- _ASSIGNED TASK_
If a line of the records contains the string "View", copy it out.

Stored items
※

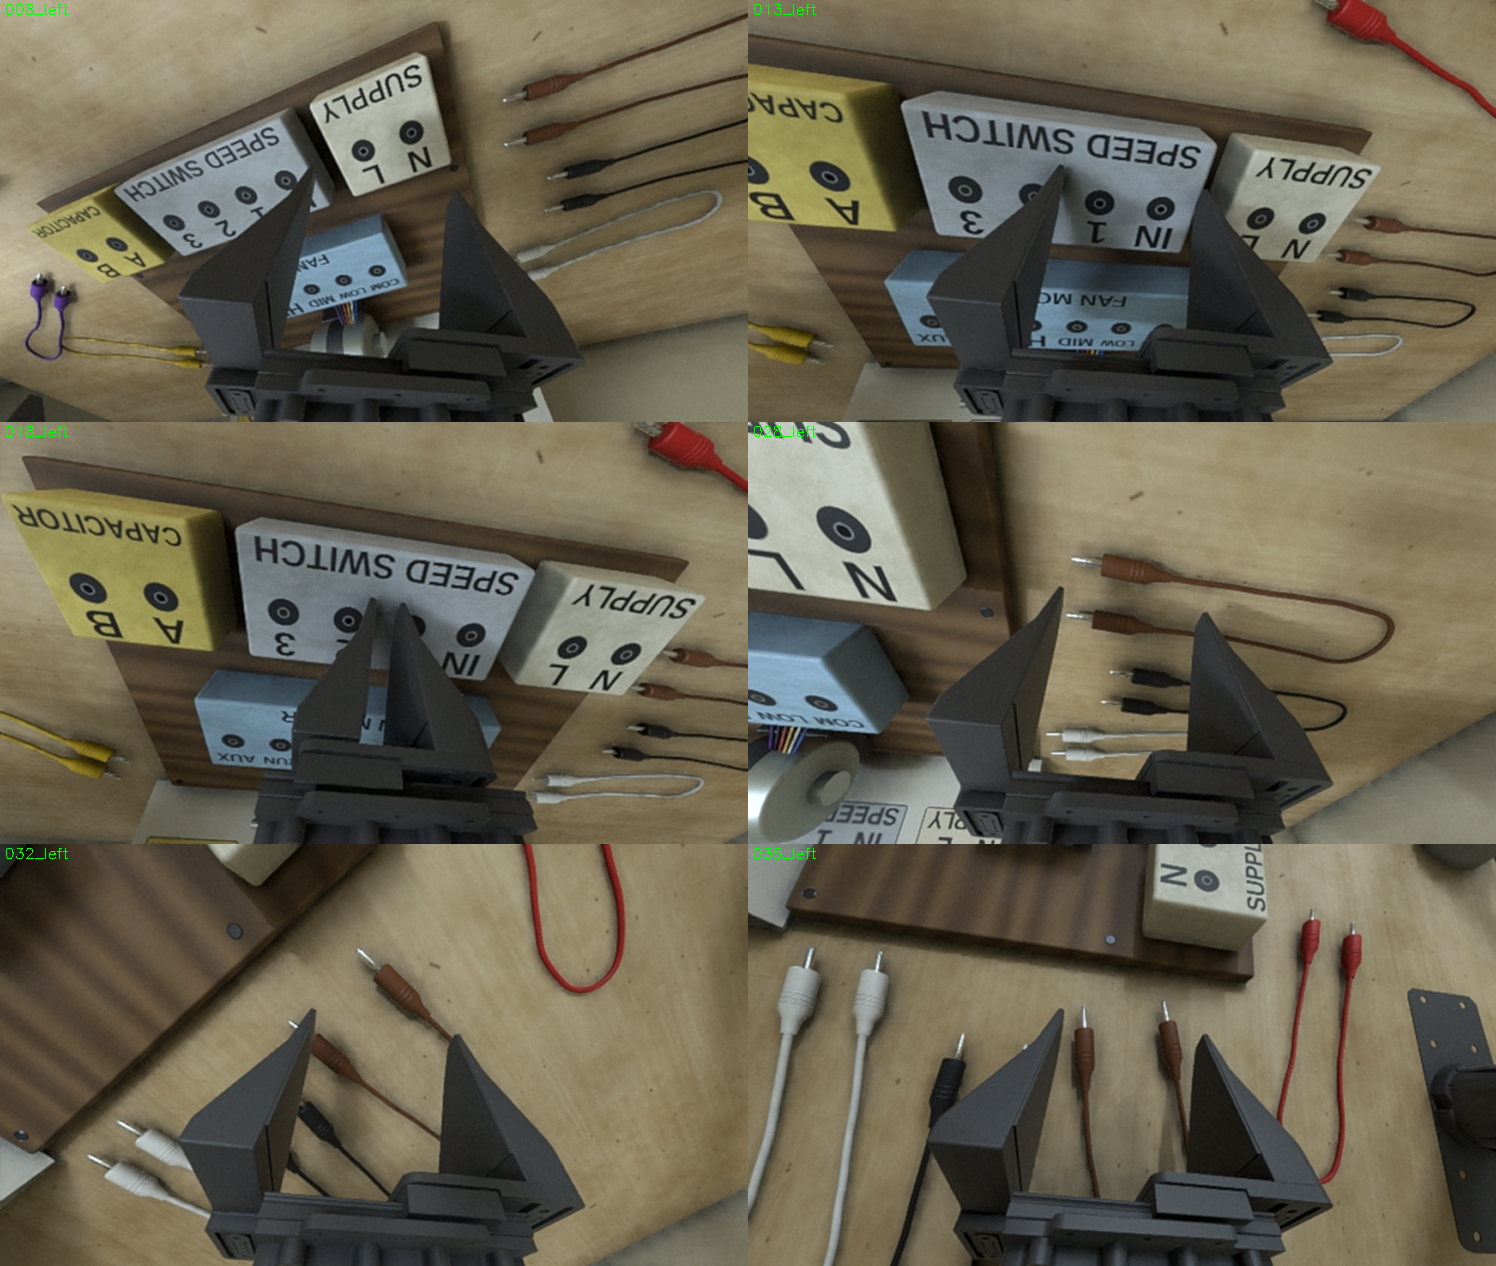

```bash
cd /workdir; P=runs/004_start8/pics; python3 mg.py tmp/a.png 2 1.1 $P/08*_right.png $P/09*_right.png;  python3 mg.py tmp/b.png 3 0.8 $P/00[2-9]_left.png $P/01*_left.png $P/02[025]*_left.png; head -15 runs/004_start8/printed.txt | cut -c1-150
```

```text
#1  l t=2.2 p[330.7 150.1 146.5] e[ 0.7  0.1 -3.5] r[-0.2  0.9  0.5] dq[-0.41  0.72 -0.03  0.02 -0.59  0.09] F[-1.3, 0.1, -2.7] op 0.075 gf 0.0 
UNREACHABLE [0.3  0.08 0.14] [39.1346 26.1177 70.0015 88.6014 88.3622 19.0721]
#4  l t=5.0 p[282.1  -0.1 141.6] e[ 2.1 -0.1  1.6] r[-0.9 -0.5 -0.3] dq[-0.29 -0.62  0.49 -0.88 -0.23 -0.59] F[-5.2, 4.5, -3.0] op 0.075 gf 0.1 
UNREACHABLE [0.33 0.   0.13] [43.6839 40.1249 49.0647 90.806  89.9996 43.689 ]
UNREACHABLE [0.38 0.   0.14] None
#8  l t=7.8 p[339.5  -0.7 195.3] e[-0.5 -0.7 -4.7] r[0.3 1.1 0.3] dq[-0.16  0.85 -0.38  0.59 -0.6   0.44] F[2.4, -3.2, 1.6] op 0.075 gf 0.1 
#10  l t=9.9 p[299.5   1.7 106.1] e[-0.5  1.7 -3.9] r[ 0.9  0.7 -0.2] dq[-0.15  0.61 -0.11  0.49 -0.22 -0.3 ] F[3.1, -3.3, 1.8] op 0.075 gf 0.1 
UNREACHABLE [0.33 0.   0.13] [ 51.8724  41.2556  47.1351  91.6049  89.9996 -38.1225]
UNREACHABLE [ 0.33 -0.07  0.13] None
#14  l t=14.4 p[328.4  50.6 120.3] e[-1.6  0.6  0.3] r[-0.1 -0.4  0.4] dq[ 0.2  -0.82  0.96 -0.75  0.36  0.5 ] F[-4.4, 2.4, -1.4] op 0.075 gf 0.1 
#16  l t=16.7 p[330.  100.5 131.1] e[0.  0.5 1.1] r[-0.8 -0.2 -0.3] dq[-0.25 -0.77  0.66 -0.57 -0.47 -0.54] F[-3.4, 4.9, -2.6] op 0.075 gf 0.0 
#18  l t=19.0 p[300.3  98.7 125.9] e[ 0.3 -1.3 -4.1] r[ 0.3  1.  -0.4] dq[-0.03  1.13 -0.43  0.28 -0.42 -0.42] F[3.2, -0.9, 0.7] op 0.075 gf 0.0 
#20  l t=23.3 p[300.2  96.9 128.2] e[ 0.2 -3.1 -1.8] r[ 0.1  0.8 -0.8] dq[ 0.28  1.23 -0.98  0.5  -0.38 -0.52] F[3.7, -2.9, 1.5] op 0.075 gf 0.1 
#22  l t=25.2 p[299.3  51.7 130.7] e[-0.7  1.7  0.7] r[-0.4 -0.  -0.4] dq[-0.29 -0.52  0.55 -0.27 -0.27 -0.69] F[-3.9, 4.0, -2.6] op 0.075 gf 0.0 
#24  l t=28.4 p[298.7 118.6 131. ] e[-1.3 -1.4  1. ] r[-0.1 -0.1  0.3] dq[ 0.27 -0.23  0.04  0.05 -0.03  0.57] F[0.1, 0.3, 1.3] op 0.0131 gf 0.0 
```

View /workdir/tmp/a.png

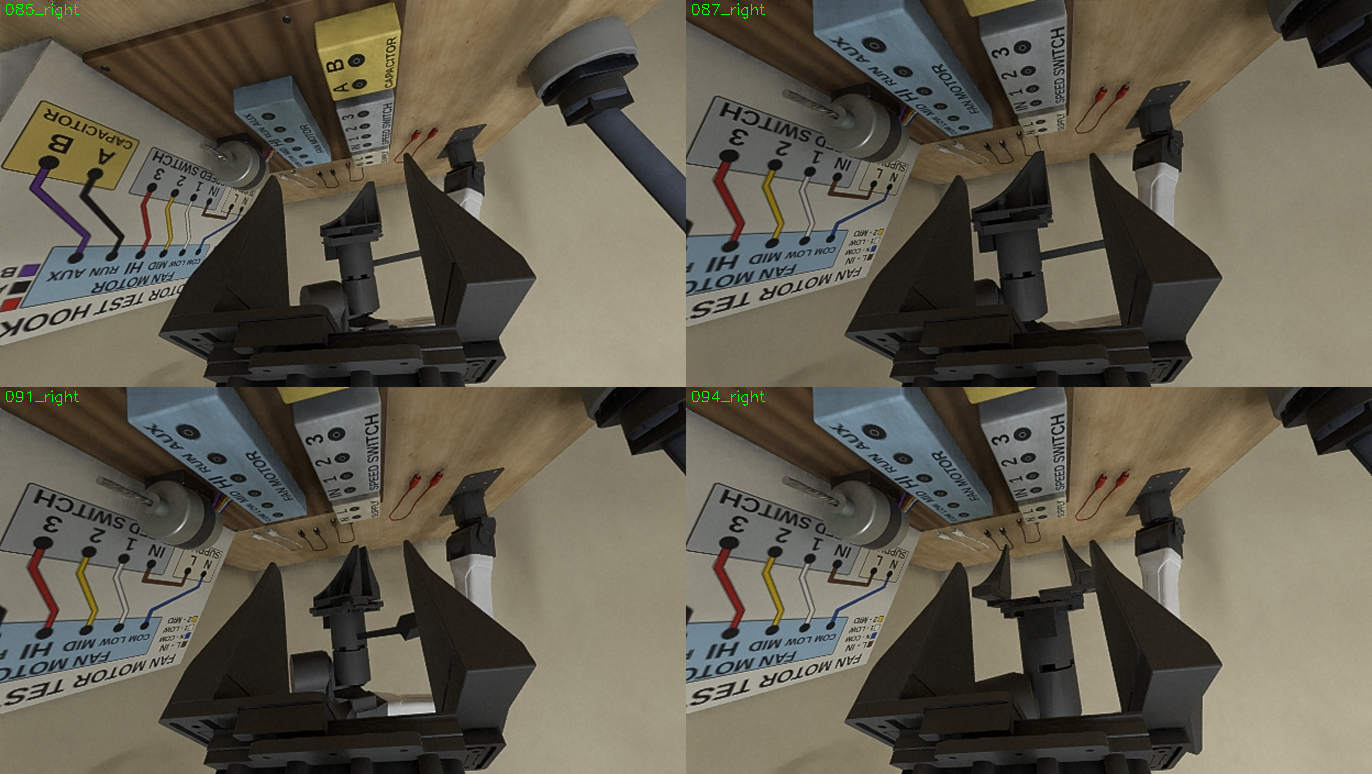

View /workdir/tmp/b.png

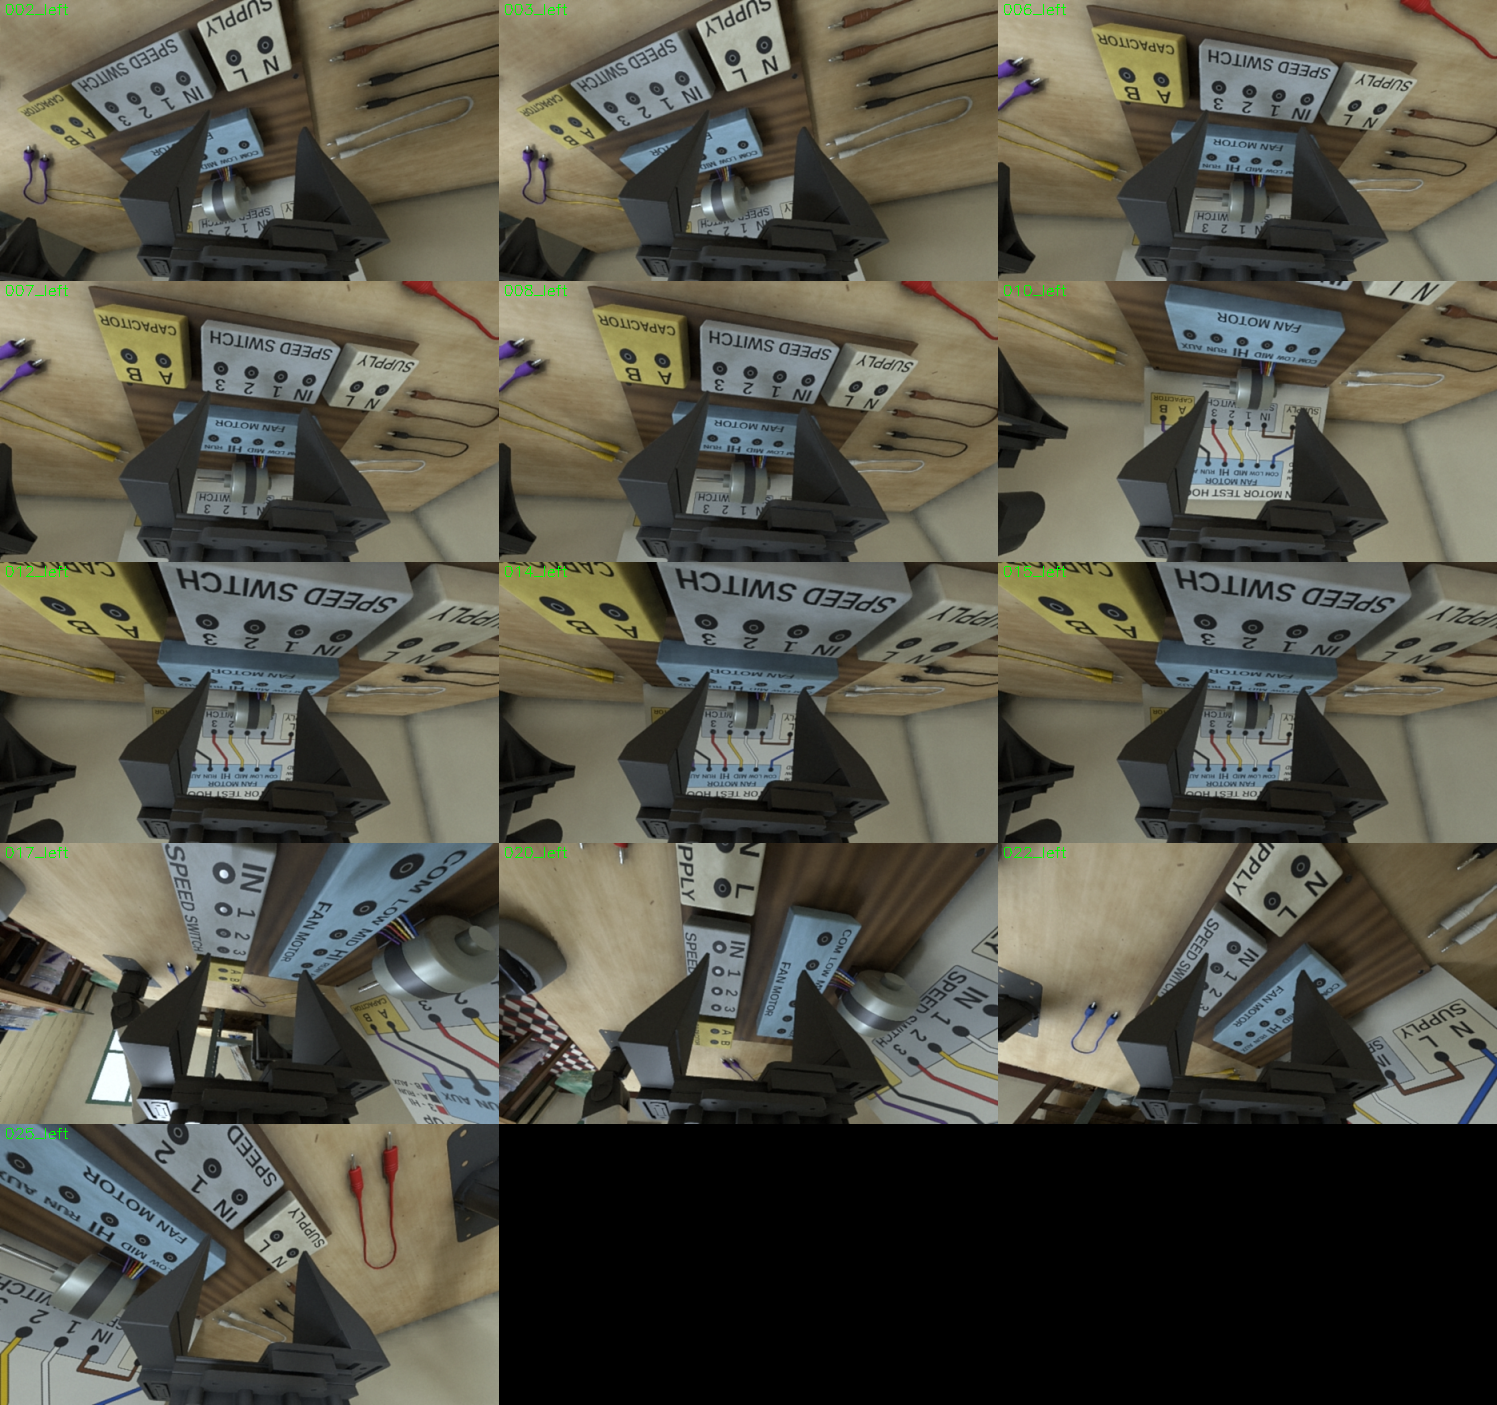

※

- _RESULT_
View /workdir/tmp/a.png
View /workdir/tmp/b.png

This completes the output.